То, что предпочло бы несуществованье,
Безопасным ли считает сумеречный, серый свой приют?[14]
Так могли бы мне прошептать, но для врачей был только один выход – бритая голова и глаза, огромные, темные, всматривающиеся во мрак.
«Возжелай превращенья! Пламенея, беспечалье познай!», – но беда в том, что слишком часто этим пламенем был нож для колки льда.
25
Каждый месяц к нам в больницу из института, что находился в городе, приезжала группа женщин, которых мы называли «тетеньками». Как правило, они были средних лет, в фетровых шляпах, в крепких туфлях на толстом каблуке, с большими сумками одинакового коричневого цвета, которые закрывались на замок с завитками из тусклой латуни, и, чтобы открыть, требовалось с усилием его повернуть, как будто поворачивая кран с водой. От тетенек пахло как от школьных учительниц на пенсии, смесью утраты и любви, схемами со стрелочками и мелким шрифтом со звездочкой, указывающим на текст внизу страницы, который был стерт. Во время осмотра общих залов они держались скромно, стайкой и, прежде чем обратиться к пациентке, смущенно, украдкой оглядывались. Они не знали, что и как говорить, обращаясь к нам; кто-то когда-то им сказал, что нужно все время улыбаться, вот они и улыбались застывшей улыбкой.
Мы чувствовали свою власть над ними, и некоторые из нас относились к ним с придирчивым презрением, потому что они, похоже, не могли решить, глухие мы, немые, умственно неполноценные или все вместе, поэтому, когда обращались к нам, повышали голоса, утрированно шевелили губами, выбирали самые простые слова, чтобы мы уж наверняка поняли. Иногда они помогали себе жестами, как будто мы были иностранцами, а они собирались посетить нашу страну и им очень нужно было научиться разговаривать на нашем языке. Им так хотелось чувствовать себя с нами непринужденно, получать радушный прием, сидеть и по-дружески болтать с нами. Их желание, чтобы их окружали улыбающиеся лица и радостные возгласы приветствия, вызывало презрение.
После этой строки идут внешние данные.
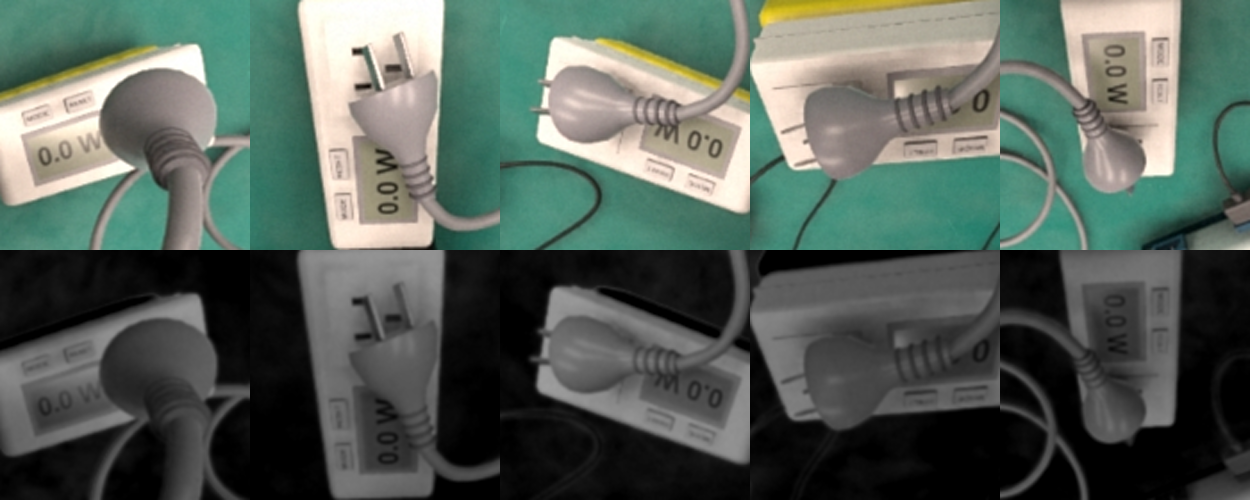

Представить, как эти тетеньки цепляются за свои сумки, сидят целыми днями в больничной швейной мастерской или бродят по двору, не представляло особого труда; иногда казалось, что они потому и приезжали в больницу, что чувствовали сродство с нами.
«Здравствуйте! – восклицали они с душевностью, которая не могла скрыть их страх. – Хотите конфетку?» Доставали мешок конфет, доверчиво предлагали все сразу и, потрясенные, досадливо цокая, натужно улыбались, когда у них из рук выхватывали все подношение.
Благодарного собеседника они получали лишь в лице Кэрол. Все остальные, хотя и набрасывались на предложенные сладости, вели себя подозрительно и враждебно, особенно потому, что тетеньки слишком часто говорили невпопад, задавали слишком много вопросов, на которые не могло быть ответа, и пытались подбодрить людей, которые провели в больнице двадцать или тридцать лет, словами «Ну ничего, скоро уже домой, так ведь?». Кэрол говорила с ними, не сдерживаясь, без подозрительности, рассказывала о том, что делалось в отделении, делилась своими мечтами, что скоро она выйдет замуж и «выберется к чертям из этой дыры».